Сначала он сопротивлялся, и я чувствовал, как его сознание пытается ускользнуть, но арфа уже нашла ключ к этому мозгу и не позволяла ему уйти. Неумолимо она тянула его к жизни.
Искорка заколебалась, пропала, вновь стала ярче. Громче запели струны. Громче стал рев волнующихся вод.
Еще выше зазвучала резкая нота, чистая как ледяной, звездный свет.
Музыка соткала паутину, заполнившую собой всю комнату.
Паутина зашевелилась.
Обернулась вокруг Гаста Райми!
И вновь в его выцветших, голубых глазах появилась искорка жизни. Он перестал бороться. Он сдался. Ему легче было вернуться обратно к жизни и позволить мне расспросить его, чем бороться с поющими струнами, которые захватывали в плен душу человека.
Бледные губы белобородого старика задвигались.
– Ганелон, – сказал он. – Я знал, кто играет на арфе. Ну что же, задавай вопросы. А затем позволь мне умереть. Я не хочу жить в дни, которые должны наступить. Но ты будешь жить, Ганелон, и тем не менее ты тоже умрешь. Это мне удалось прочитать в будущем.
Белая голова низко наклонилась. На мгновение Гаст Райми прислушался, и я прислушался за ним.
Сквозь раскрытое окно продолжали доноситься звуки свирепой битвы.
13. Война – кровавая война
Жалость захватила меня. Тень величия, которая окутывала Гаста Райми, исчезла, Передо мной сидел древний, сморщенный старик, и я на какое-то мгновение почувствовал неодолимое желание уйти и дать ему возможность уплыть в спокойные просторы мысли. Я помнил, что когда-то Гаст Райми казался мне высоким, большим человеком, хотя он никогда не был таким при моей жизни. Но в детстве я сидел у ног члена Совета и с обожанием глядел на его величественное бородатое лицо.
Возможно, в нем тогда было больше жизни, больше тепла и человечности. Сейчас же оно было мертвенно неподвижно. Оно больше напоминало лицо бога или человека, который много общался с разными богами и был почти равен им.

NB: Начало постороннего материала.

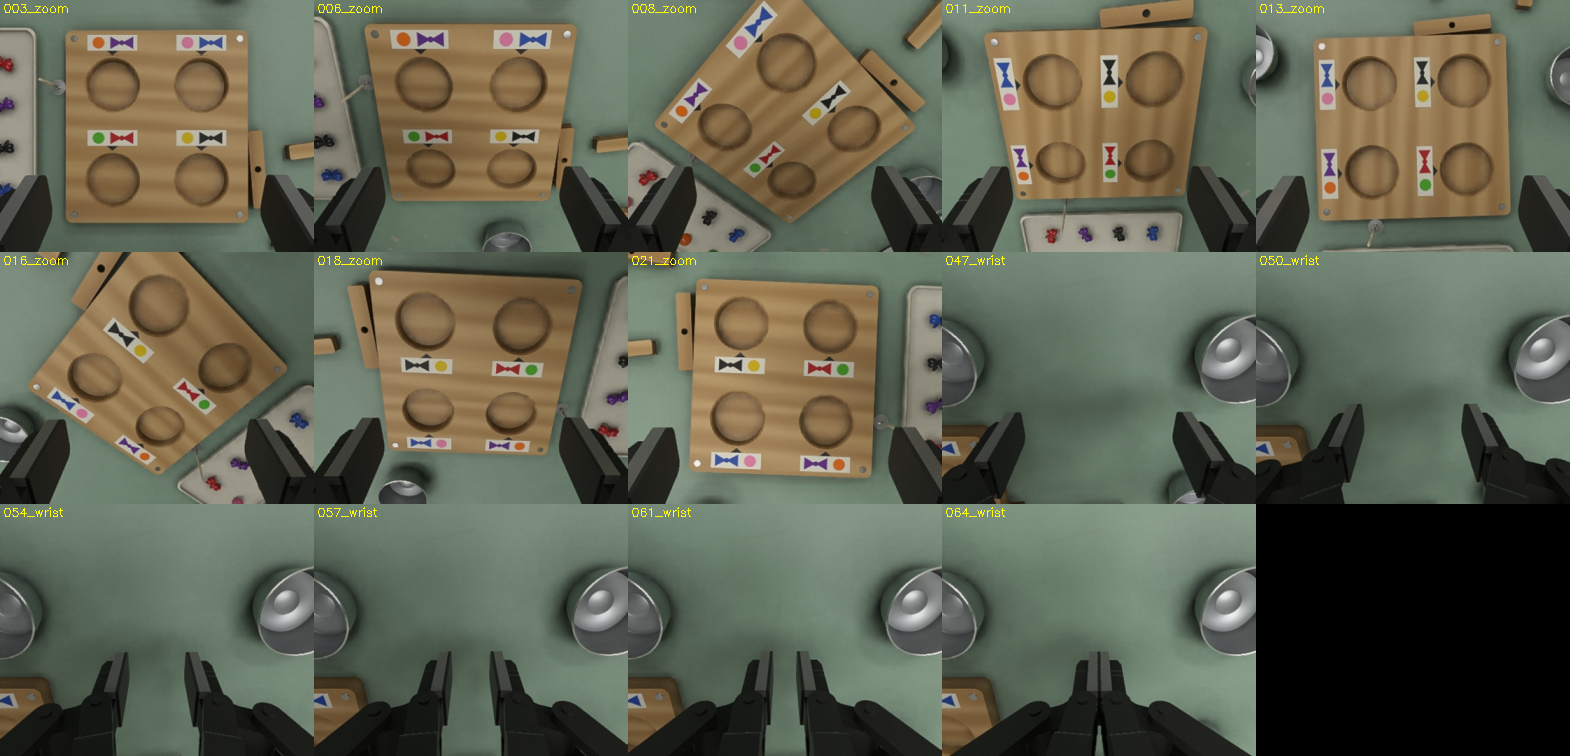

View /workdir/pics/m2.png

– Учитель, – сказал я. – Прости меня, учитель!
Его бесстрастные глаза не зажглись светом, но все же я почувствовал, как что-то в нем дрогнуло.
– Ты называешь меня учителем? – спросил он. – Ты, Ганелон? Много времени утекло с тех пор, как ты склонялся перед кем бы то ни было.
Одержанная мной победа показалась мне бессмысленной. Я наклонил голову. Да, я победил Гаста Райми, но мне не по душе такая победа.
– В конце концов, круг всегда замыкается, – спокойно сказал старик. – Мы с тобой больше сродни, чем все остальные. И я, и ты – люди, Ганелон, а не мутанты. Я позволил Медее и всем остальным пользоваться моей мудростью, потому что я предводитель Совета. Но, но…
Он заколебался.
– Уже два столетия мои мысли уносятся в даль, – спокойно продолжал он, – за понятия добра и зла, за саму жизнь и крохотные фигурки, которые двигаются как марионетки по этой жизни. Когда я пробуждался, я давал ответы на вопросы, которые знал. Это не имело значения. Я думал, что потерял всякую связь с реальной жизнью. И что, если смерть унесет молодого мужчину или женщину в Темном Мире, это не будет иметь никакого значения.
Я не мог произнести ни одного слова. Я знал, что я причинил великое зло Гасту Райми, пробудив его, заставив выйти из глубокого покоя.
Голубой взгляд неотрывно смотрел на меня.
– И я понял, что это действительно не имеет никакого значения. В твоих венах, Ганелон, не течет моя кровь, и все-таки мы сродни друг другу. Я учил тебя, чтобы ты исполнил свое предназначение – заменил меня, как предводитель Совета. А сейчас мне кажется, что я о многом жалею, и больше всего о том ответе, который дал Совету после того, как Медея доставила тебя с Земли.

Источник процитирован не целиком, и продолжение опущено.